Wednesday, July 20, 2011

Big day today!
I signed up with the Real Estate Agent today - a bitter sweet moment - some private tears thats for sure - Its like I am happy to leave here - the town itself has not been a kind place really  - I think too many thought I should just cop it sweet the killing of my husband - but they were only the people who did not know and sadly it is mainly the more "professional" people in town who are like this - I have had too many who would once sit down with us and have coffee in town walk past me, ignore me,  - but I usually step right up in their faces and Say a bright " hello" which makes me smile because I can see how it disconcerts them 0 in some way I feel and I know its not my imagination  - I have stepped out of the "respectable widow" role and am seen as a shit stirrer..a role I relish because it is the shit stirrers who make change happen - and its not easy to be in this mindset -

Tomorrow I have to front up to the Port Macquarie Base Hospital for day surgery - its exploratory - as you can imagine I am sick in my guts about this after Don's last time here when they sent him down to Sydney with  inadequate notes which exacerbation what was done to him - but needs must.

Its simple stuff I know but it scares me more than you can imagine - to be in their hands, unconscious - to have to trust that the right things will be done - wish i felt lucky but time and circumstance have shown me we are not "the lucky family".
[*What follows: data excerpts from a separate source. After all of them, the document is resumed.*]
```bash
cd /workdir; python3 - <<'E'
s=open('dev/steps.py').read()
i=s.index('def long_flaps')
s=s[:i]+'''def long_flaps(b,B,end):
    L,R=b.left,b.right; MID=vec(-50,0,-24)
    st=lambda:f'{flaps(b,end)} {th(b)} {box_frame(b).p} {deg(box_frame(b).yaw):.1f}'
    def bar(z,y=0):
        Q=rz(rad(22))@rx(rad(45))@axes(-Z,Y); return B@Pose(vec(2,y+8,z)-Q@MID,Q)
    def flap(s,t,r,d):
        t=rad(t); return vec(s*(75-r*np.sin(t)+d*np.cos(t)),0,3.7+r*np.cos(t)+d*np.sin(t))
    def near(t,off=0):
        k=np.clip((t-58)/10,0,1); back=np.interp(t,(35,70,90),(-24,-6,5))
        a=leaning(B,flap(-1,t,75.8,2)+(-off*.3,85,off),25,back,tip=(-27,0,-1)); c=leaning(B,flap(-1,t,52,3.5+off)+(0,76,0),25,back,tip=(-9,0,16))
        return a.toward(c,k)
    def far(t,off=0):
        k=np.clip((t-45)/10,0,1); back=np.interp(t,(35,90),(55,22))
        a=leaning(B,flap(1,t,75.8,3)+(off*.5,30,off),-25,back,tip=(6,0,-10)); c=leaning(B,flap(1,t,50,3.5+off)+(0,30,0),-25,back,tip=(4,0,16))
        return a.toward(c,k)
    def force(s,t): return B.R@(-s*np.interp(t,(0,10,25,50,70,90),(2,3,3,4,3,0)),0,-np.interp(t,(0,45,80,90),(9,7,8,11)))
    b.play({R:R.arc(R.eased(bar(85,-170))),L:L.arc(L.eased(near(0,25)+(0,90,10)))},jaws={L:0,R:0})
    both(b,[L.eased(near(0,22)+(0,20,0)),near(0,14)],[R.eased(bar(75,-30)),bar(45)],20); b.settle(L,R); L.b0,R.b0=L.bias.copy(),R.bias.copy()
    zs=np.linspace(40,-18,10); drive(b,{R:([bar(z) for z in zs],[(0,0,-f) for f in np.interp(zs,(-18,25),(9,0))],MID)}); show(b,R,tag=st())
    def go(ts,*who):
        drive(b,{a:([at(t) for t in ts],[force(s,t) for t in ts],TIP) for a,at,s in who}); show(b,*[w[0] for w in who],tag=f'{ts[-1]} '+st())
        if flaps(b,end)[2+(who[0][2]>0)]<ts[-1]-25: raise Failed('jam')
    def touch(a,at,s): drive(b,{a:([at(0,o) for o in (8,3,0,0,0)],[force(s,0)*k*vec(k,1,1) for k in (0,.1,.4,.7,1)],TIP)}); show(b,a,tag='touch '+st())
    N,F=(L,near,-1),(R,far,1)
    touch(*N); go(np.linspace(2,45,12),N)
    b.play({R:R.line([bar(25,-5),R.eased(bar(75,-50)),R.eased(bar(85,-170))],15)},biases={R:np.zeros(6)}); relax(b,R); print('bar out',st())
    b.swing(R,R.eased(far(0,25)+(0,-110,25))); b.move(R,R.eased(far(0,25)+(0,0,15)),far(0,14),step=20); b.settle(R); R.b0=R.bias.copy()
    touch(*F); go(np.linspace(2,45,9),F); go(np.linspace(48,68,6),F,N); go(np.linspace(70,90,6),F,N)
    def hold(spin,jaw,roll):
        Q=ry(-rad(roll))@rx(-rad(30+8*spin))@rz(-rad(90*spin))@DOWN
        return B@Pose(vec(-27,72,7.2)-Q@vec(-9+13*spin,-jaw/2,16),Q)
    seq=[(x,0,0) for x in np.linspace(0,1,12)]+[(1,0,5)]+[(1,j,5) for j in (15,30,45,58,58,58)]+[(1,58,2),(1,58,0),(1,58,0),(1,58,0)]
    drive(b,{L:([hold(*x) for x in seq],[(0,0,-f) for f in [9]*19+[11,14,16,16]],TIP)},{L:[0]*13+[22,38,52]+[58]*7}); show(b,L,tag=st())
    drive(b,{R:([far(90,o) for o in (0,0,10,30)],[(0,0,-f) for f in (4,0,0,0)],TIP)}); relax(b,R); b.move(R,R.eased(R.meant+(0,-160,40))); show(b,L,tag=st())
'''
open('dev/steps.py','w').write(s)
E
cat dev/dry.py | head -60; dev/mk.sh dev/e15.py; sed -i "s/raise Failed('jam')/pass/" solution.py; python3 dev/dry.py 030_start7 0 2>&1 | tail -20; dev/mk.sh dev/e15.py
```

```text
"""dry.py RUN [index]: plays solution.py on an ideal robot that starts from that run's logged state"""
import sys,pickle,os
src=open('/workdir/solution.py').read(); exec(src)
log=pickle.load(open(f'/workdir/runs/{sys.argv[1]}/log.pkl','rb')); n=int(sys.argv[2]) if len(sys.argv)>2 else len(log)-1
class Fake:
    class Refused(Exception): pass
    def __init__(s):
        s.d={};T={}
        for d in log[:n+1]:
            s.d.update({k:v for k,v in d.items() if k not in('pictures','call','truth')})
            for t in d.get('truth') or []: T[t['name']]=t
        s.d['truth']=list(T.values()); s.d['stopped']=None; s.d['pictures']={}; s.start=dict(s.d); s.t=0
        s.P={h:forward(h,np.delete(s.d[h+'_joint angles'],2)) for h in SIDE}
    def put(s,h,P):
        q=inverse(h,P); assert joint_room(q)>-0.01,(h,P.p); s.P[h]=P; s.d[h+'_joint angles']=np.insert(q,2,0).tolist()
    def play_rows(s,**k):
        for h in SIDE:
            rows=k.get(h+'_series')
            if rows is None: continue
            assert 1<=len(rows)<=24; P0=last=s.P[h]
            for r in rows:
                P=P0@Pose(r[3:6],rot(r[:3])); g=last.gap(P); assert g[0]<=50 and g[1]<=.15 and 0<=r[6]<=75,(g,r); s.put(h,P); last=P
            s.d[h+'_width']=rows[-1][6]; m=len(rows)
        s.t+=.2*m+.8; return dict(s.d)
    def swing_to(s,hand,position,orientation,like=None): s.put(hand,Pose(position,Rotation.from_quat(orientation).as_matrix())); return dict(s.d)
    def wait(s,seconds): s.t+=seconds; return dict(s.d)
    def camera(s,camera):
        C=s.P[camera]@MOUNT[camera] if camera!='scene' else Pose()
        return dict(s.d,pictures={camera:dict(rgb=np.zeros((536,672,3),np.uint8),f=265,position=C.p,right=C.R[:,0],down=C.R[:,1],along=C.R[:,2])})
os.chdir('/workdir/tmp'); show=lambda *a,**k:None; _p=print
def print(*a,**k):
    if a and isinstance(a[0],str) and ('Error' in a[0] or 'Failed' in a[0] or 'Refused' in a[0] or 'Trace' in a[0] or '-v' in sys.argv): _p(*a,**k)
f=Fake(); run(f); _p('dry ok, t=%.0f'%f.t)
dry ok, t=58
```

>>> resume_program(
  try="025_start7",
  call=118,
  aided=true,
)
Feel like a big sook - have a taxi booked already and a friend who will spend the night after with me so am lucky - the damage done out of what was done to my lovely Don runs so deep and as I pack up my house/ my life - as I go back into the world that killed him I realise how damaged I really am. And thats whats left when those of us who see those we love abused and killed in the medical system deal with. There is not body to care about this. There is no counselling for this. Nothing. Those who have had rellos killed can hopefully access some help but for those of us...over 18,000 in 1995 who have rellos killed by medical negligence there is nothing at all - but go home and go on - I figure that by now 16 years later the figures of those killed is much much higher - and add to that the hundreds of thousands of those permanently injured - you can't even contemplate. If this many planes dropped out of the sky due to pilot  negligence it would be a national disgrace - It Is a national disgrace...but protected and submerged because there is no system of honest and open investigation - much needed and overlooked - No one wants to tackle this issue.

I think my home will sell quickly - it is so lovely, unique and peaceful out here. When I come out of town to here its almost as if a sigh of peace descends upon me as I drive through the gate - I just hope people who appreciate this will but it.

8 comments:

Anonymous said...

Shit stirrers and activists do make things happen. Power to you. A woman died here in Melbourne recently after an operation to have her tubes tied, or something like that. The outcome of that will be interesting. Medical things are very inexact sciences. Of the stats you mention, some will be medical wrongs, but some will be just things that have happened through no fault.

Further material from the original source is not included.